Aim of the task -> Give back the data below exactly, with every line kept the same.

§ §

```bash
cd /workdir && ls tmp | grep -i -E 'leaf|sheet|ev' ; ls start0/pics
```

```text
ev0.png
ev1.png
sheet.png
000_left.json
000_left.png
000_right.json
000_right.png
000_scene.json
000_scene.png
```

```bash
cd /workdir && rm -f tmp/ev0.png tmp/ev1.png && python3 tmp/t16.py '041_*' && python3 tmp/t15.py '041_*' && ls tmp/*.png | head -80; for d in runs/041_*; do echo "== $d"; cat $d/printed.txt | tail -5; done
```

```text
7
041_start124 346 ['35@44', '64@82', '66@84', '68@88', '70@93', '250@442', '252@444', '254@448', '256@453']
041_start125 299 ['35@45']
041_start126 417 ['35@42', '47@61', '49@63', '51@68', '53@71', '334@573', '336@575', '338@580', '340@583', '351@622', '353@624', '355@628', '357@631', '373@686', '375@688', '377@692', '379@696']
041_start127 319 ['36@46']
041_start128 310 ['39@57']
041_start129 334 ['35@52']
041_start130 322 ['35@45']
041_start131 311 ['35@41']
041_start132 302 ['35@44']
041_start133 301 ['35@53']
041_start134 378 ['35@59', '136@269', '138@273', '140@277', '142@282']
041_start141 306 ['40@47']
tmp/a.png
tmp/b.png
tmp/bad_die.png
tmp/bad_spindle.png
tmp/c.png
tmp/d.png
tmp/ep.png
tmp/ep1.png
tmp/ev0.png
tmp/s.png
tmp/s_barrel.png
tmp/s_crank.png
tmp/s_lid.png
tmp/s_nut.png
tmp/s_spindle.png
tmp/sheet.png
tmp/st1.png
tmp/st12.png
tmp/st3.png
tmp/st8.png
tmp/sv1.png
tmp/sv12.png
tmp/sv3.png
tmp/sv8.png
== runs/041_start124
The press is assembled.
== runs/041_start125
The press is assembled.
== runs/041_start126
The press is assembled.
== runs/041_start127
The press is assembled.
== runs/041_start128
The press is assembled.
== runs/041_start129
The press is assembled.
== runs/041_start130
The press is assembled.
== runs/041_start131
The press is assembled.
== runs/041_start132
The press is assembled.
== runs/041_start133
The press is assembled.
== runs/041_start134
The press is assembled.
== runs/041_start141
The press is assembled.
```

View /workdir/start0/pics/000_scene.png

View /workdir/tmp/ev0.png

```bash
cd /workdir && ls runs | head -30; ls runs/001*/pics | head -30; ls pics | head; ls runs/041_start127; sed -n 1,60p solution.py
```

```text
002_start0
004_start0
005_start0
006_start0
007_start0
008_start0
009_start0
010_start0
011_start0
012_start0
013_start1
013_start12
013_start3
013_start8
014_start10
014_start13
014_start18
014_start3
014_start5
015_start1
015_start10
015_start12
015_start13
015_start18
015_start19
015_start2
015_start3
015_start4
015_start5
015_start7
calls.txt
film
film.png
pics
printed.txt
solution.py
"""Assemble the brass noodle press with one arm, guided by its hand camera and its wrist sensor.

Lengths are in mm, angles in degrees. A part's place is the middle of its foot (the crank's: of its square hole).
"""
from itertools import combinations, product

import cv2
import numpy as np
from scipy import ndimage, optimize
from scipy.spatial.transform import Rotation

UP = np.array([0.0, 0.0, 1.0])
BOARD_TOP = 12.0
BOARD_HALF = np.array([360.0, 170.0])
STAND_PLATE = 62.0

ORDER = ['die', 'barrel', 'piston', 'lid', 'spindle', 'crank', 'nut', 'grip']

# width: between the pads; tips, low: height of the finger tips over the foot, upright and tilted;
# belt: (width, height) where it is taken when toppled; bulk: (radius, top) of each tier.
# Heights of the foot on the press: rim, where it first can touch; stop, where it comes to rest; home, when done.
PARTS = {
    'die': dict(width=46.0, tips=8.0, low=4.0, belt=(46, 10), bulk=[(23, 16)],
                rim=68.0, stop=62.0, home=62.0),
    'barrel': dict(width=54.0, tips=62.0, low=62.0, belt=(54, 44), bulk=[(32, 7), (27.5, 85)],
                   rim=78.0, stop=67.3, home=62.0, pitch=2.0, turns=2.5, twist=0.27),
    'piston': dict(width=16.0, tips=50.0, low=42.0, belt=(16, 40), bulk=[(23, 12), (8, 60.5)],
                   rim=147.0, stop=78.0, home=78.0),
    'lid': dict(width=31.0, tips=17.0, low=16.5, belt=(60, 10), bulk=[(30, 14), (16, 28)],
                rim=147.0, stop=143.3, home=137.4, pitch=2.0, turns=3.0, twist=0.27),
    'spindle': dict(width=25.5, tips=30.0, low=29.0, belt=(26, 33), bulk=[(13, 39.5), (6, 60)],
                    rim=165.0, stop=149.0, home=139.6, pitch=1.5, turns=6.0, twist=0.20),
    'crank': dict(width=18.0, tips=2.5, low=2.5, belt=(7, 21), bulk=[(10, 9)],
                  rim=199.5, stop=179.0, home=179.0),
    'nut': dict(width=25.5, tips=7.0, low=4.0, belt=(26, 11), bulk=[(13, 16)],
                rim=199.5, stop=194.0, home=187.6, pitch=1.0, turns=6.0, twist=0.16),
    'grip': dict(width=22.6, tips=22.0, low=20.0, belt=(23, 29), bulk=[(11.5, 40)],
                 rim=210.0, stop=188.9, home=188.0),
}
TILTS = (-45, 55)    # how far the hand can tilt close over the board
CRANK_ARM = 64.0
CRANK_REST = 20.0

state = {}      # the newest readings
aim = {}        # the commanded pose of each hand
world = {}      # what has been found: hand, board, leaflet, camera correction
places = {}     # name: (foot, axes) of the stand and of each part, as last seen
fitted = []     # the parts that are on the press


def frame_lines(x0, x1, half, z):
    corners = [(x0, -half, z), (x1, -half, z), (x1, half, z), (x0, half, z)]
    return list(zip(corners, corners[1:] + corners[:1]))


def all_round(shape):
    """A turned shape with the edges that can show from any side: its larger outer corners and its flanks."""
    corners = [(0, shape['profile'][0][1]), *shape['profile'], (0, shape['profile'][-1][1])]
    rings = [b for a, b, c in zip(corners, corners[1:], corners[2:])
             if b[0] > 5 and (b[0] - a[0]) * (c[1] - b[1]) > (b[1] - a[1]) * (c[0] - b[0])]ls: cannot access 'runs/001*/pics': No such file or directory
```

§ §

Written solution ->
```bash
cd /workdir && ls tmp | grep -i -E 'leaf|sheet|ev' ; ls start0/pics
```

```text
ev0.png
ev1.png
sheet.png
000_left.json
000_left.png
000_right.json
000_right.png
000_scene.json
000_scene.png
```

```bash
cd /workdir && rm -f tmp/ev0.png tmp/ev1.png && python3 tmp/t16.py '041_*' && python3 tmp/t15.py '041_*' && ls tmp/*.png | head -80; for d in runs/041_*; do echo "== $d"; cat $d/printed.txt | tail -5; done
```

```text
7
041_start124 346 ['35@44', '64@82', '66@84', '68@88', '70@93', '250@442', '252@444', '254@448', '256@453']
041_start125 299 ['35@45']
041_start126 417 ['35@42', '47@61', '49@63', '51@68', '53@71', '334@573', '336@575', '338@580', '340@583', '351@622', '353@624', '355@628', '357@631', '373@686', '375@688', '377@692', '379@696']
041_start127 319 ['36@46']
041_start128 310 ['39@57']
041_start129 334 ['35@52']
041_start130 322 ['35@45']
041_start131 311 ['35@41']
041_start132 302 ['35@44']
041_start133 301 ['35@53']
041_start134 378 ['35@59', '136@269', '138@273', '140@277', '142@282']
041_start141 306 ['40@47']
tmp/a.png
tmp/b.png
tmp/bad_die.png
tmp/bad_spindle.png
tmp/c.png
tmp/d.png
tmp/ep.png
tmp/ep1.png
tmp/ev0.png
tmp/s.png
tmp/s_barrel.png
tmp/s_crank.png
tmp/s_lid.png
tmp/s_nut.png
tmp/s_spindle.png
tmp/sheet.png
tmp/st1.png
tmp/st12.png
tmp/st3.png
tmp/st8.png
tmp/sv1.png
tmp/sv12.png
tmp/sv3.png
tmp/sv8.png
== runs/041_start124
The press is assembled.
== runs/041_start125
The press is assembled.
== runs/041_start126
The press is assembled.
== runs/041_start127
The press is assembled.
== runs/041_start128
The press is assembled.
== runs/041_start129
The press is assembled.
== runs/041_start130
The press is assembled.
== runs/041_start131
The press is assembled.
== runs/041_start132
The press is assembled.
== runs/041_start133
The press is assembled.
== runs/041_start134
The press is assembled.
== runs/041_start141
The press is assembled.
```

View /workdir/start0/pics/000_scene.png

View /workdir/tmp/ev0.png

```bash
cd /workdir && ls runs | head -30; ls runs/001*/pics | head -30; ls pics | head; ls runs/041_start127; sed -n 1,60p solution.py
```

```text
002_start0
004_start0
005_start0
006_start0
007_start0
008_start0
009_start0
010_start0
011_start0
012_start0
013_start1
013_start12
013_start3
013_start8
014_start10
014_start13
014_start18
014_start3
014_start5
015_start1
015_start10
015_start12
015_start13
015_start18
015_start19
015_start2
015_start3
015_start4
015_start5
015_start7
calls.txt
film
film.png
pics
printed.txt
solution.py
"""Assemble the brass noodle press with one arm, guided by its hand camera and its wrist sensor.

Lengths are in mm, angles in degrees. A part's place is the middle of its foot (the crank's: of its square hole).
"""
from itertools import combinations, product

import cv2
import numpy as np
from scipy import ndimage, optimize
from scipy.spatial.transform import Rotation

UP = np.array([0.0, 0.0, 1.0])
BOARD_TOP = 12.0
BOARD_HALF = np.array([360.0, 170.0])
STAND_PLATE = 62.0

ORDER = ['die', 'barrel', 'piston', 'lid', 'spindle', 'crank', 'nut', 'grip']

# width: between the pads; tips, low: height of the finger tips over the foot, upright and tilted;
# belt: (width, height) where it is taken when toppled; bulk: (radius, top) of each tier.
# Heights of the foot on the press: rim, where it first can touch; stop, where it comes to rest; home, when done.
PARTS = {
    'die': dict(width=46.0, tips=8.0, low=4.0, belt=(46, 10), bulk=[(23, 16)],
                rim=68.0, stop=62.0, home=62.0),
    'barrel': dict(width=54.0, tips=62.0, low=62.0, belt=(54, 44), bulk=[(32, 7), (27.5, 85)],
                   rim=78.0, stop=67.3, home=62.0, pitch=2.0, turns=2.5, twist=0.27),
    'piston': dict(width=16.0, tips=50.0, low=42.0, belt=(16, 40), bulk=[(23, 12), (8, 60.5)],
                   rim=147.0, stop=78.0, home=78.0),
    'lid': dict(width=31.0, tips=17.0, low=16.5, belt=(60, 10), bulk=[(30, 14), (16, 28)],
                rim=147.0, stop=143.3, home=137.4, pitch=2.0, turns=3.0, twist=0.27),
    'spindle': dict(width=25.5, tips=30.0, low=29.0, belt=(26, 33), bulk=[(13, 39.5), (6, 60)],
                    rim=165.0, stop=149.0, home=139.6, pitch=1.5, turns=6.0, twist=0.20),
    'crank': dict(width=18.0, tips=2.5, low=2.5, belt=(7, 21), bulk=[(10, 9)],
                  rim=199.5, stop=179.0, home=179.0),
    'nut': dict(width=25.5, tips=7.0, low=4.0, belt=(26, 11), bulk=[(13, 16)],
                rim=199.5, stop=194.0, home=187.6, pitch=1.0, turns=6.0, twist=0.16),
    'grip': dict(width=22.6, tips=22.0, low=20.0, belt=(23, 29), bulk=[(11.5, 40)],
                 rim=210.0, stop=188.9, home=188.0),
}
TILTS = (-45, 55)    # how far the hand can tilt close over the board
CRANK_ARM = 64.0
CRANK_REST = 20.0

state = {}      # the newest readings
aim = {}        # the commanded pose of each hand
world = {}      # what has been found: hand, board, leaflet, camera correction
places = {}     # name: (foot, axes) of the stand and of each part, as last seen
fitted = []     # the parts that are on the press


def frame_lines(x0, x1, half, z):
    corners = [(x0, -half, z), (x1, -half, z), (x1, half, z), (x0, half, z)]
    return list(zip(corners, corners[1:] + corners[:1]))


def all_round(shape):
    """A turned shape with the edges that can show from any side: its larger outer corners and its flanks."""
    corners = [(0, shape['profile'][0][1]), *shape['profile'], (0, shape['profile'][-1][1])]
    rings = [b for a, b, c in zip(corners, corners[1:], corners[2:])
             if b[0] > 5 and (b[0] - a[0]) * (c[1] - b[1]) > (b[1] - a[1]) * (c[0] - b[0])]ls: cannot access 'runs/001*/pics': No such file or directory
```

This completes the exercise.